The RF approach to safety was essentially deterministic. Any probabilistic treatment was limited to confirming that sequences outside the design basis (which was itself not comprehensively defined) were sufficiently unlikely (e.g. with an annual probability of less than 10 -7). There seems to have been no overall integration of the diverse range of technologies covering nuclear propulsion, weapons systems, life support systems and operational systems, to cover the full spectrum of potential interactions between them. Instead, the strategy seemed to consider deliberately each area in isolation with a definition for each area of a worst-case accident that the other areas must withstand.

The engineering of the Kursk was similarly compartmentalized. This was possibly to minimize the need for detailed interface coverage between the various design bureaus. The flaw in this approach was that there could never have been a full recognition of the wide range of potential challenges, failure modes and consequences (including interactions) arising from internal plant failures and external hazards.

The NCG’s overall strategy was framed to suit the RF approach by:

• Establishing the datum condition of the Kursk taking into account the effects of the explosions and the degradation over a year of submersion.

• Examining the stability and residual strength of the datum condition, including the degree of defense in depth that might remain available for the essential reactor safety functions.

• Framing limits and conditions for the M-S operations to ensure that the residual strength and stability criteria could not be exceeded, nor the defense in depth totally undermined, together with allowance for unwanted interactions.

• Ensuring that there was an adequate radiological safety management regime in place to protect the M-S employees and contractors.

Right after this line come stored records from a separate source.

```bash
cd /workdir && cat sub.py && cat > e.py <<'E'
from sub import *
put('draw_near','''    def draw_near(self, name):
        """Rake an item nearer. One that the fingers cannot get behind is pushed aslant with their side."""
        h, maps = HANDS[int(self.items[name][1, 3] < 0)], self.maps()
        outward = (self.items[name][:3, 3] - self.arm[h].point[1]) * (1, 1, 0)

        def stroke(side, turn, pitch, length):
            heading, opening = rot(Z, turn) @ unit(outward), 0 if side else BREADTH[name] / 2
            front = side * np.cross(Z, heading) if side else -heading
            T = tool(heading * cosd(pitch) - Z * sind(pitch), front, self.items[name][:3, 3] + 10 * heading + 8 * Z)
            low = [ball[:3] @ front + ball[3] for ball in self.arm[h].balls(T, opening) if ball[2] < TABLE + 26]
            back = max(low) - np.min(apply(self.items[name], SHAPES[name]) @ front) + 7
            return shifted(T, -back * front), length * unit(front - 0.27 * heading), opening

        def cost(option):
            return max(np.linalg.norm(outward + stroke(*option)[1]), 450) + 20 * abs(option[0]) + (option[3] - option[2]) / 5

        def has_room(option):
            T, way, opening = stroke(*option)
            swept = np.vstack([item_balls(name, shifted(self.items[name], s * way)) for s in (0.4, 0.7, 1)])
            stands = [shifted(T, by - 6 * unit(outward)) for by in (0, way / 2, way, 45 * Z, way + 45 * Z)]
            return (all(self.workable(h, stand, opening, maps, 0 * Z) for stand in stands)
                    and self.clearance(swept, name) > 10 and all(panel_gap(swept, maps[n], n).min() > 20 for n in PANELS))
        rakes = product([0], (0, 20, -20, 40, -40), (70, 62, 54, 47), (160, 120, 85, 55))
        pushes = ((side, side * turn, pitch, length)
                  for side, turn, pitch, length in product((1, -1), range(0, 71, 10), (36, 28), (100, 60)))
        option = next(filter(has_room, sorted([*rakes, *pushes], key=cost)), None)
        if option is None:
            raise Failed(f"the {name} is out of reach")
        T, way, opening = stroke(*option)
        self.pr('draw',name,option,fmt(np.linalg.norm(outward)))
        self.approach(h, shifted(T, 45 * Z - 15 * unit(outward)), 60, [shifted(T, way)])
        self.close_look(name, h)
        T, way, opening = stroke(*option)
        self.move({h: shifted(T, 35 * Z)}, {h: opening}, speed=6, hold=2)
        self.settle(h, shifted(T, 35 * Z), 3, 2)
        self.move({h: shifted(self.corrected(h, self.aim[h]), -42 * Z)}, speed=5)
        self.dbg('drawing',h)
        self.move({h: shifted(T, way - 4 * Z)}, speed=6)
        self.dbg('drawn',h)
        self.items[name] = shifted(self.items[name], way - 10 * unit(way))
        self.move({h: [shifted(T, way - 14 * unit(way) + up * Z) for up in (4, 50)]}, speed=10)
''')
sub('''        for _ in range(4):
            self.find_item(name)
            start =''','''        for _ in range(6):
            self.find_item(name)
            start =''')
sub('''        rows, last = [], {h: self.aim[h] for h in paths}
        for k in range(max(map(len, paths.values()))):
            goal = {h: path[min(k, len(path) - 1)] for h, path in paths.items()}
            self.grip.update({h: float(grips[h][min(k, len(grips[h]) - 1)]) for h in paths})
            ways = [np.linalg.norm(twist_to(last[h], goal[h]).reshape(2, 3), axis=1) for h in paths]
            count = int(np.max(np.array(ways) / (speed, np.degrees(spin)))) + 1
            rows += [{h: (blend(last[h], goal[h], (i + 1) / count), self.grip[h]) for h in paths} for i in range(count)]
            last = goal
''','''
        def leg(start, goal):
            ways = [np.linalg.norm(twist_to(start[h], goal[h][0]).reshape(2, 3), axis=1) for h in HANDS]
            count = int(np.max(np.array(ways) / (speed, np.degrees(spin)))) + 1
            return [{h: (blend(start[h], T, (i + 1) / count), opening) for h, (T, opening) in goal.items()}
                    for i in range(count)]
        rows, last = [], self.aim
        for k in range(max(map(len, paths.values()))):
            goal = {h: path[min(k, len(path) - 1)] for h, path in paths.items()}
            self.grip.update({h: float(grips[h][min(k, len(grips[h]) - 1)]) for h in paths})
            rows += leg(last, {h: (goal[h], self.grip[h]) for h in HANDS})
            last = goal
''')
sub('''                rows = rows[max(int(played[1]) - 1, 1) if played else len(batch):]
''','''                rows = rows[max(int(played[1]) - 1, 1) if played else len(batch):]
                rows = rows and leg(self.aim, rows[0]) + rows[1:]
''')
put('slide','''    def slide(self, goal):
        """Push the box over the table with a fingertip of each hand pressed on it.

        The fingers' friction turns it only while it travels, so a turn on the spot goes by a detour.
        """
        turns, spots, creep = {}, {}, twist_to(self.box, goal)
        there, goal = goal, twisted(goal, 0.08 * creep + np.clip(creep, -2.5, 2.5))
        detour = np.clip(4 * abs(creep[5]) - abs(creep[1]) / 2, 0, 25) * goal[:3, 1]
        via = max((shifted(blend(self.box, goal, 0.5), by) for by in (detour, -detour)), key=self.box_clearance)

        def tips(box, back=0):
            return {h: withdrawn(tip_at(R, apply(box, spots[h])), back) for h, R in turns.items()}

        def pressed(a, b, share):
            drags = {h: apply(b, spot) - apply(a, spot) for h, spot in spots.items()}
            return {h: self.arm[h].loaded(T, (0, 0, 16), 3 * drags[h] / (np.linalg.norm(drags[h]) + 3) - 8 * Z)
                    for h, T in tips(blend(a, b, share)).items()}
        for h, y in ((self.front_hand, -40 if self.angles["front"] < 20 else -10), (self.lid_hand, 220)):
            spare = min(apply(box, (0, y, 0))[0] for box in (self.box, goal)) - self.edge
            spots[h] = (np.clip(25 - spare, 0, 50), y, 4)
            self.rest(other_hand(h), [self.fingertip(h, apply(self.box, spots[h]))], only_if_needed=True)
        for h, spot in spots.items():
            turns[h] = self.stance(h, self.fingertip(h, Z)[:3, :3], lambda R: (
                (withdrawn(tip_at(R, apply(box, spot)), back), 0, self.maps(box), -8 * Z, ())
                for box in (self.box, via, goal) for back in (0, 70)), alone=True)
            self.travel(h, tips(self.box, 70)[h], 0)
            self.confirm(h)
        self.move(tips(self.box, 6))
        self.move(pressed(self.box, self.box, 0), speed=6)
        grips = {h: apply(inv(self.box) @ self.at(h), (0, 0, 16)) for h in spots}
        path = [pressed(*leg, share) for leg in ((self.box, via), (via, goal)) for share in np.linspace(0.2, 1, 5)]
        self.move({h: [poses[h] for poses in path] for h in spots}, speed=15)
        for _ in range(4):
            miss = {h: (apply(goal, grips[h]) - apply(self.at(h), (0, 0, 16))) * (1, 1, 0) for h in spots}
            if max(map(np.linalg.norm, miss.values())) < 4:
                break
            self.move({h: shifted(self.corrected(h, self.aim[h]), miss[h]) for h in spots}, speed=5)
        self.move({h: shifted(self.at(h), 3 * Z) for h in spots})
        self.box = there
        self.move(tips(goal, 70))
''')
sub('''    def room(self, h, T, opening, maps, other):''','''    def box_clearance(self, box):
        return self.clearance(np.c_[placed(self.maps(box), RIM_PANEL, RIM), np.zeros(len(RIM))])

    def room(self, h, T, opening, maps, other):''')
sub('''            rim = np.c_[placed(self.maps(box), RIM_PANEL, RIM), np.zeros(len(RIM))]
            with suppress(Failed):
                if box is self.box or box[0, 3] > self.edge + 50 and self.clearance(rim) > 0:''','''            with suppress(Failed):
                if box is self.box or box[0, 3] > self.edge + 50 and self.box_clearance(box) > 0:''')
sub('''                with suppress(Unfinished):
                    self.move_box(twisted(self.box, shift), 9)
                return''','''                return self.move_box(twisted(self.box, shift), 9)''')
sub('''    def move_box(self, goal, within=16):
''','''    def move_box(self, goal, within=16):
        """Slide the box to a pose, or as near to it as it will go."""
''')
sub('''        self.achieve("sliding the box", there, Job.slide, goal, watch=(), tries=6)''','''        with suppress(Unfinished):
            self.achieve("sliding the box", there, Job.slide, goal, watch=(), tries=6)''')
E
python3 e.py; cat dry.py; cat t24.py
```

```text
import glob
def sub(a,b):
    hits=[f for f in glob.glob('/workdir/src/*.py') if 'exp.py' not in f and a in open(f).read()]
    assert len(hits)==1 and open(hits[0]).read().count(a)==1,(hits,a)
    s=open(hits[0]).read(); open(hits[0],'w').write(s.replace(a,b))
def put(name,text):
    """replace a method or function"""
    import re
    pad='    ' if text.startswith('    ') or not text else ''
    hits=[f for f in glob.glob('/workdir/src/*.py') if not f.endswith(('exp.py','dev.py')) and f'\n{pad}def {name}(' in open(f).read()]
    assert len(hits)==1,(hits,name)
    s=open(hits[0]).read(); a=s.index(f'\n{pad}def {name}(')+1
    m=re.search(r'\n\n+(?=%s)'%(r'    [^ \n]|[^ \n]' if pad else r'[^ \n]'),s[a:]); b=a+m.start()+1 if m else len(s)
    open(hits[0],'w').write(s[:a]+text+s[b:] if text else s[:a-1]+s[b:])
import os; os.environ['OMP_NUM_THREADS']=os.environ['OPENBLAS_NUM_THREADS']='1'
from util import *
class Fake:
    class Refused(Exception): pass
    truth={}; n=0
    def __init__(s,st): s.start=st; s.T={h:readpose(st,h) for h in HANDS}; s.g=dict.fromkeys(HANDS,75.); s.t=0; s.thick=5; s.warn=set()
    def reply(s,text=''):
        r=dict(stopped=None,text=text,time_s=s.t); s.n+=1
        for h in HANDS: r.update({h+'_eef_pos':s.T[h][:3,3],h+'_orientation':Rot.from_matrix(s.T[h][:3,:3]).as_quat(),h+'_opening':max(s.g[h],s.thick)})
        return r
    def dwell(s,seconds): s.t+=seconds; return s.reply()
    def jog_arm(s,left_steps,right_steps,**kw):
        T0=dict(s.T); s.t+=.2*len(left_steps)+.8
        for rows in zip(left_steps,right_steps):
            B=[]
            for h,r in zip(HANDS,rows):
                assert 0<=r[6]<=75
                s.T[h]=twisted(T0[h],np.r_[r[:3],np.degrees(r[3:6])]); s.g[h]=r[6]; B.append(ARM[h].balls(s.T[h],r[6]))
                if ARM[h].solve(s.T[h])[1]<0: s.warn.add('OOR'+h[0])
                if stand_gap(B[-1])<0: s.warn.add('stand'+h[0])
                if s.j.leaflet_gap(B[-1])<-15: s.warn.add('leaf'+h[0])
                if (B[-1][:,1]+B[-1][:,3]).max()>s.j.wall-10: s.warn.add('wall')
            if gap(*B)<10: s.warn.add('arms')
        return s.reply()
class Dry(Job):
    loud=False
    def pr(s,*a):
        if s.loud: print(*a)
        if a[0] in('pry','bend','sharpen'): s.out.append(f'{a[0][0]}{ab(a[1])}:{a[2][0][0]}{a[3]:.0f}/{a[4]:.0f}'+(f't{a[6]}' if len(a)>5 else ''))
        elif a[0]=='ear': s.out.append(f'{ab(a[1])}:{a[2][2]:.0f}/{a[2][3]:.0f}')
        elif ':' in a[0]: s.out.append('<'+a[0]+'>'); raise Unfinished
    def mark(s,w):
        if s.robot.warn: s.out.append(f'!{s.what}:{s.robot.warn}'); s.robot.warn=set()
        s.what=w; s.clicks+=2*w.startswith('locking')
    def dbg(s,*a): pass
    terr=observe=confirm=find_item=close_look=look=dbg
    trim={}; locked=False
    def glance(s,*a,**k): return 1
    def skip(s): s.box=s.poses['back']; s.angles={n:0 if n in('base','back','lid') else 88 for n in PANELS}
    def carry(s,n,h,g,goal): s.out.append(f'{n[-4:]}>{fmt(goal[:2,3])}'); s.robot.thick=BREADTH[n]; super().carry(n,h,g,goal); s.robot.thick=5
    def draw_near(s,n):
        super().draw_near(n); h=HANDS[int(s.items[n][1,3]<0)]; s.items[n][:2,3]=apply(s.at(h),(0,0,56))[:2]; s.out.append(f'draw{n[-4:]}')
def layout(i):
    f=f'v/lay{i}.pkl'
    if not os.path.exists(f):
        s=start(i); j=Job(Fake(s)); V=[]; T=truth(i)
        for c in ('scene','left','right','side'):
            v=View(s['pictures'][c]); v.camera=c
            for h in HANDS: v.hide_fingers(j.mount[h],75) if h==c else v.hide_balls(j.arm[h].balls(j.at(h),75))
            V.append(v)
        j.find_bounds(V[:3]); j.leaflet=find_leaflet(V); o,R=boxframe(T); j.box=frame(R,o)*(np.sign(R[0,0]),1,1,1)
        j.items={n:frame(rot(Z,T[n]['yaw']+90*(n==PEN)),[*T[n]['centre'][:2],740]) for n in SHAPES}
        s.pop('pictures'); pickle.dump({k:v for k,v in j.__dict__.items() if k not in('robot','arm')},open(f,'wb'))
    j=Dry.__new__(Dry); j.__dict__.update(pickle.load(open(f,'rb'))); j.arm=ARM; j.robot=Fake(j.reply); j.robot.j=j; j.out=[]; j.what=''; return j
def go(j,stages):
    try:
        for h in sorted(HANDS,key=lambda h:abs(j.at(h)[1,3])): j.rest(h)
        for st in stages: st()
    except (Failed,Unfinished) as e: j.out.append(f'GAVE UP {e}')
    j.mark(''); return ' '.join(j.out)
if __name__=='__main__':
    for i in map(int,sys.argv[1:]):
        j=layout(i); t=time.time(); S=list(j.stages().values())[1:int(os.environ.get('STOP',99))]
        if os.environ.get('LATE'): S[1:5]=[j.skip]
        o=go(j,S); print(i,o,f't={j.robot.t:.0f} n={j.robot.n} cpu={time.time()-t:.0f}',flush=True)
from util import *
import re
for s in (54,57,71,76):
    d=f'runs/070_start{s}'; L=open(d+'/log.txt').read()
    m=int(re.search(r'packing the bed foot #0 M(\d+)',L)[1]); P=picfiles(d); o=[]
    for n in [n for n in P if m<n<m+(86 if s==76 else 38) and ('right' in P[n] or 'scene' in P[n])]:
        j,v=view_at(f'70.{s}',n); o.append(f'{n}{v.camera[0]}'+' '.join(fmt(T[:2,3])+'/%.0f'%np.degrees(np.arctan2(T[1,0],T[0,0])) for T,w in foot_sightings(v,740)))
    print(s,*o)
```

In light of this, the NCG set out to work with teams of RF specialists to check how each system had been and could be affected by events and thus establish the limits and conditions that had to be maintained during the M-S recovery operations. The actual and potential interactions of the many systems involved warranted a strong probabilistic evaluation but this was not favored nor, indeed, practiced by the RF for its own assessment. Instead, the approach of RF analysts and engineers was, predominantly, underpinned by reliance upon passive safeguards (e.g. containment, dormancy, etc.) for which probabilistic treatment is anyway not usually necessary. However, this reliance required, first, an accurate and reliable assessment of each ‘safeguard’, particularly the extent to which it may have sustained damage as a result of the original explosions and, then, an account of the degradation that it may have suffered over the year or more that it was submerged in the Barents Sea. Of particular concern to the NCG was the possibility of the M-S operations triggering a further explosion (of a torpedo or missile), and the potential consequences to the reactor plant and safeguards.

On one hand, all that the RF could offer was its assertion and confidence that the M-S salvage of the Kursk could be undertaken within the RF’s sometimes rather qualitatively defined limits of each of the ‘safeguards’ but, on the other hand, its engineers and technicians were enthusiastically responsive to any demands placed upon them by the NCG, often responding in detail once trust had been established, and explaining their sometimes brilliantly simple solutions to problems, as they were identified.

In the light of this, the NCG had to conclude that it was not in a position to provide a traditional assessment or review but, instead, had to weigh these RF statements to assess whether, when put together, they provided a sufficiently coherent and persuasive safety demonstration. In doing this, the NCG had to rely largely on its own judgment and experience.